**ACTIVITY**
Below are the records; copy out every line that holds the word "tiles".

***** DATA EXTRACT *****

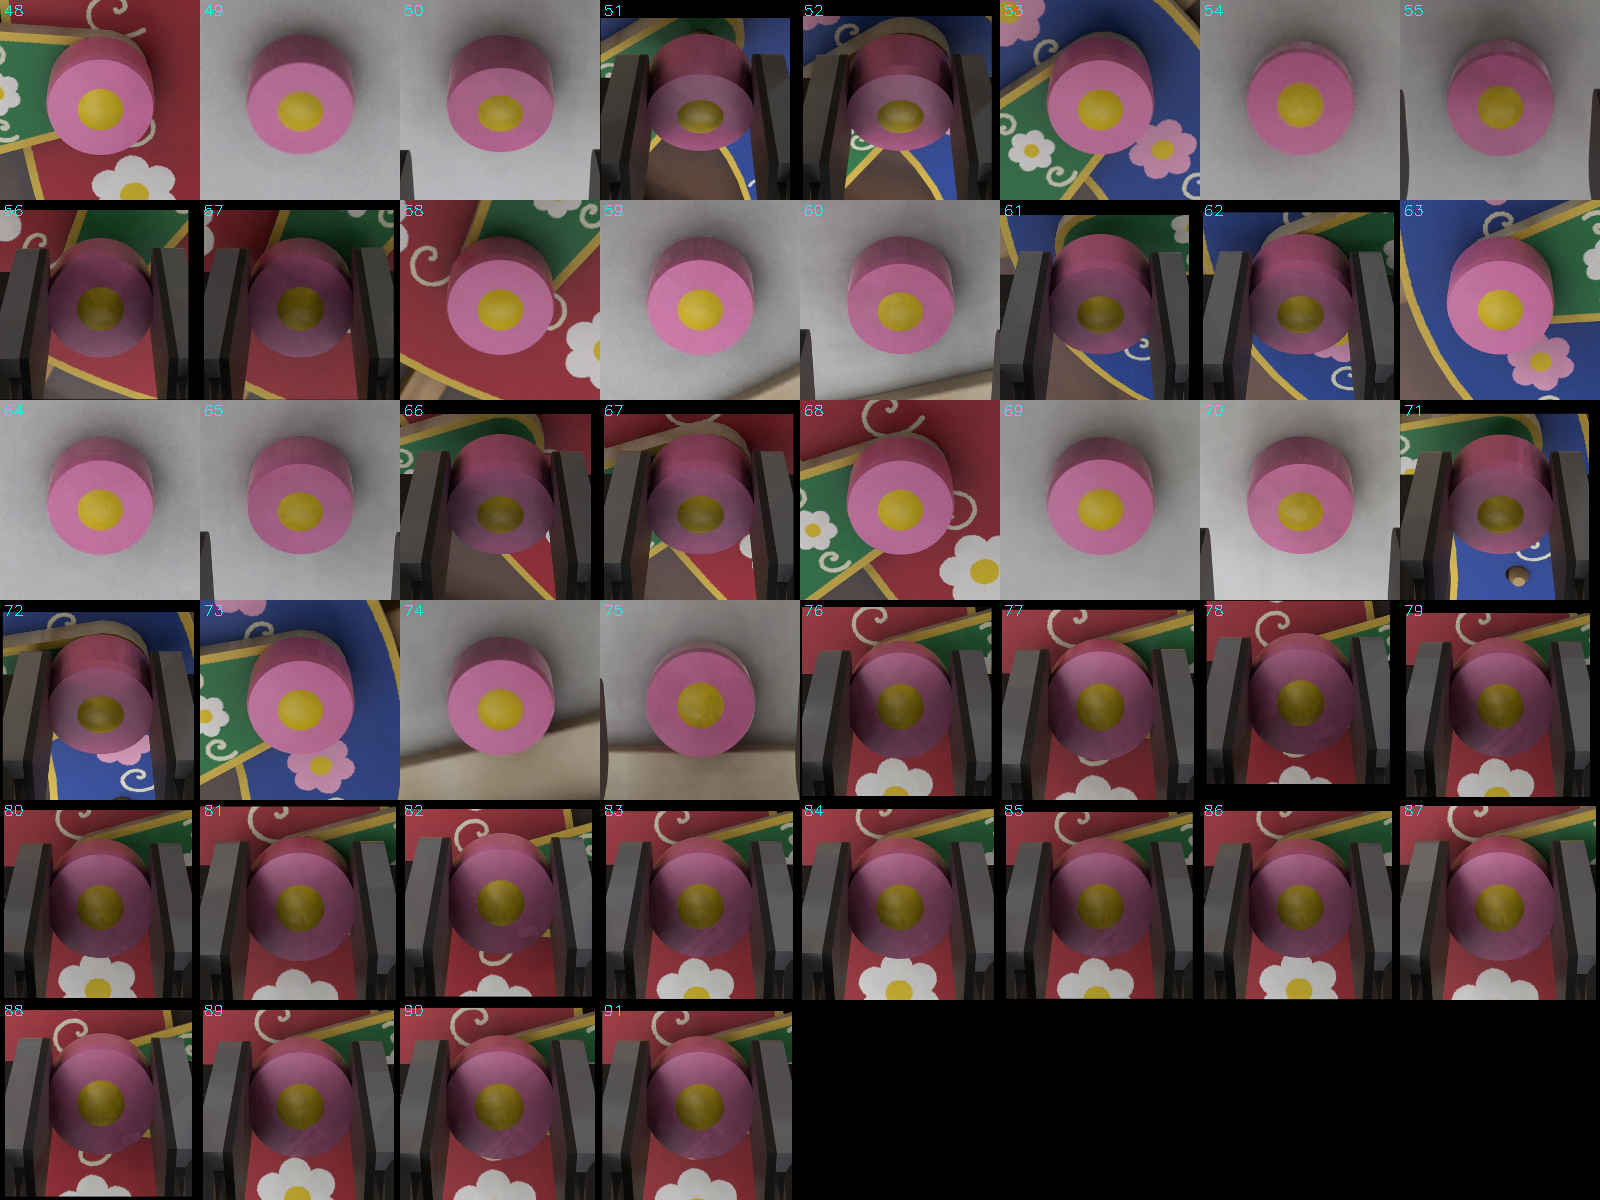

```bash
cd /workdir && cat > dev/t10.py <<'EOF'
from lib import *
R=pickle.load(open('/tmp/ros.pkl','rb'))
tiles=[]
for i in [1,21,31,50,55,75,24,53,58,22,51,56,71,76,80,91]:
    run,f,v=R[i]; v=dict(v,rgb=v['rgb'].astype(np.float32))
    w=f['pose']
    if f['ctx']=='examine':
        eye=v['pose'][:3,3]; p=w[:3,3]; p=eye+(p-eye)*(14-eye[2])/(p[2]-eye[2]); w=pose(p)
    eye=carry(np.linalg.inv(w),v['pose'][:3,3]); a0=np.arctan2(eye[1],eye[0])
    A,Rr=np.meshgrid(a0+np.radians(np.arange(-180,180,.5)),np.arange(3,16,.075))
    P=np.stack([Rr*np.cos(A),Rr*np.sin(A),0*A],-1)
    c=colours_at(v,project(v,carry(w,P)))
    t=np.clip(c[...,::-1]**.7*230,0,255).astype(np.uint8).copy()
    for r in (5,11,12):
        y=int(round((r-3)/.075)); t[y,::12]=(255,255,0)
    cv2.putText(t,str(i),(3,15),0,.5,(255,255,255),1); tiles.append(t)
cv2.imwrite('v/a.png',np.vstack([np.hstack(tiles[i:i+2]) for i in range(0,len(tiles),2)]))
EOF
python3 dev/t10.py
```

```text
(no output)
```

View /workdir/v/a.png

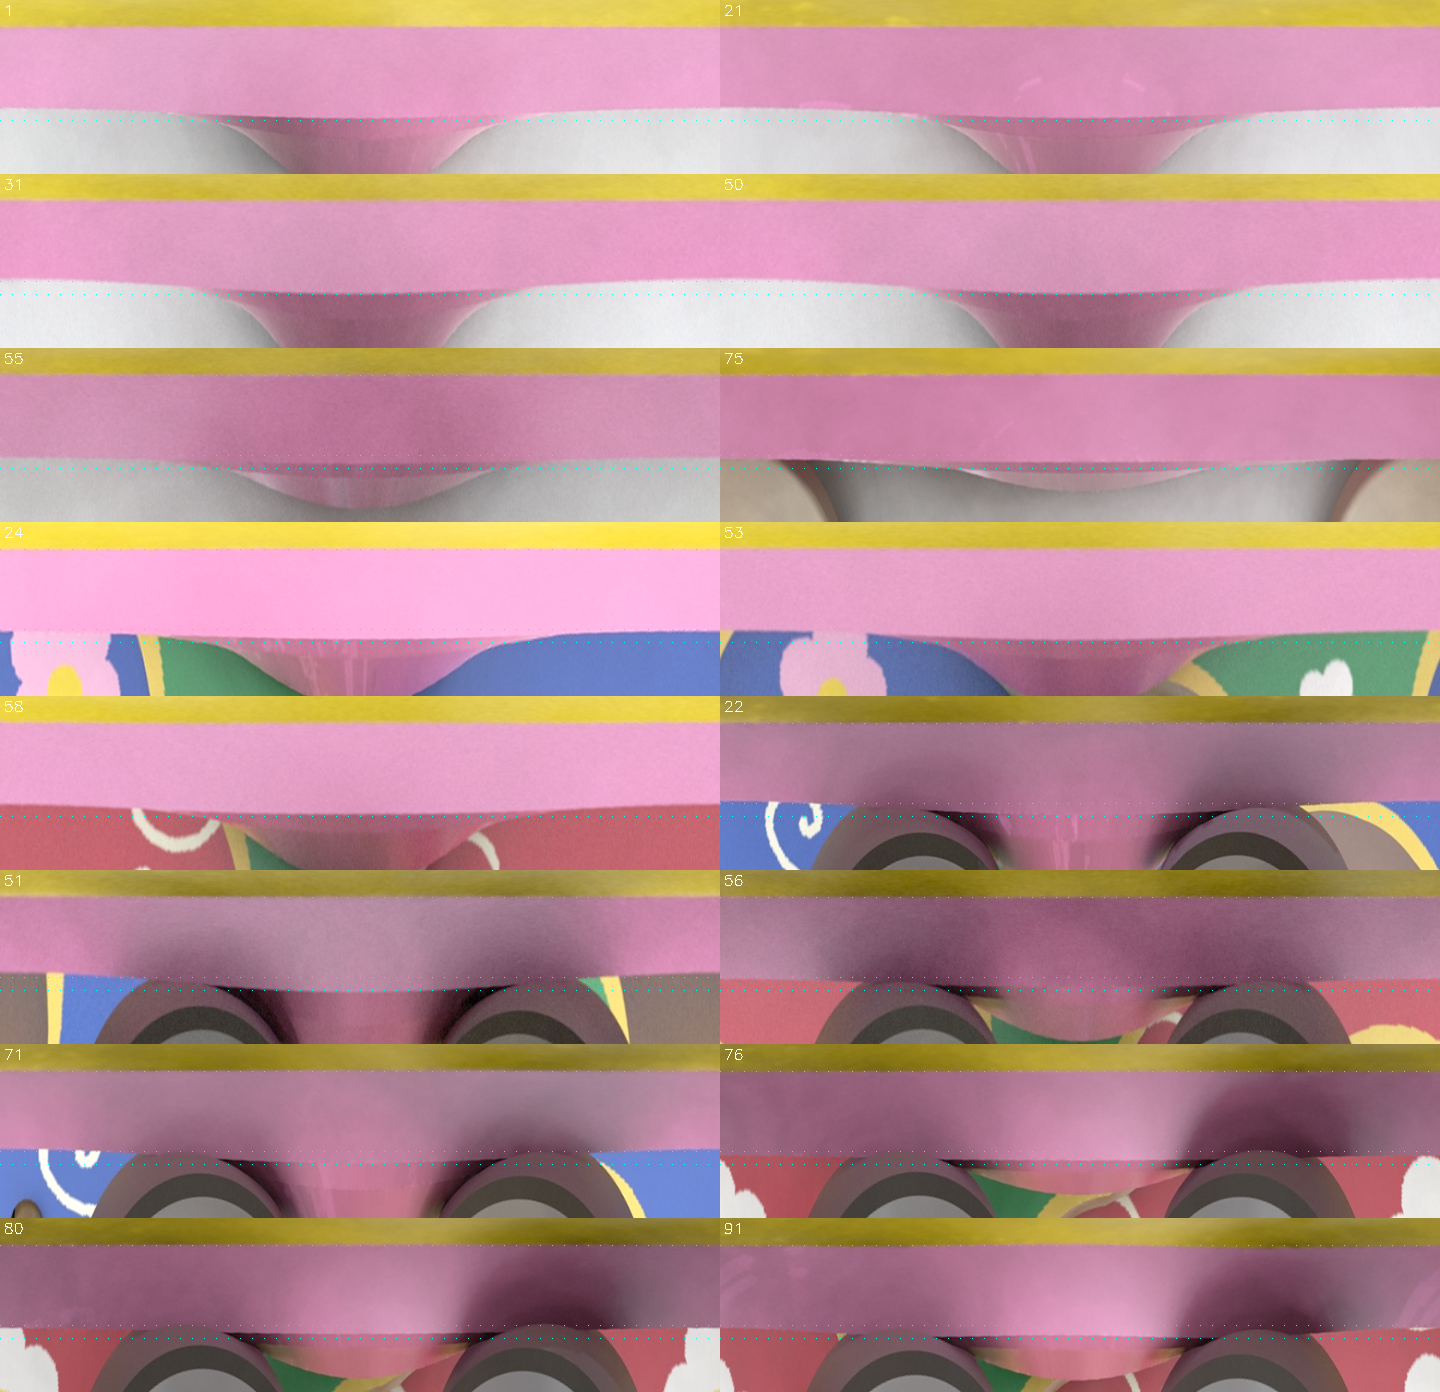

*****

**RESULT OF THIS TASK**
tiles=[]
    cv2.putText(t,str(i),(3,15),0,.5,(255,255,255),1); tiles.append(t)
cv2.imwrite('v/a.png',np.vstack([np.hstack(tiles[i:i+2]) for i in range(0,len(tiles),2)]))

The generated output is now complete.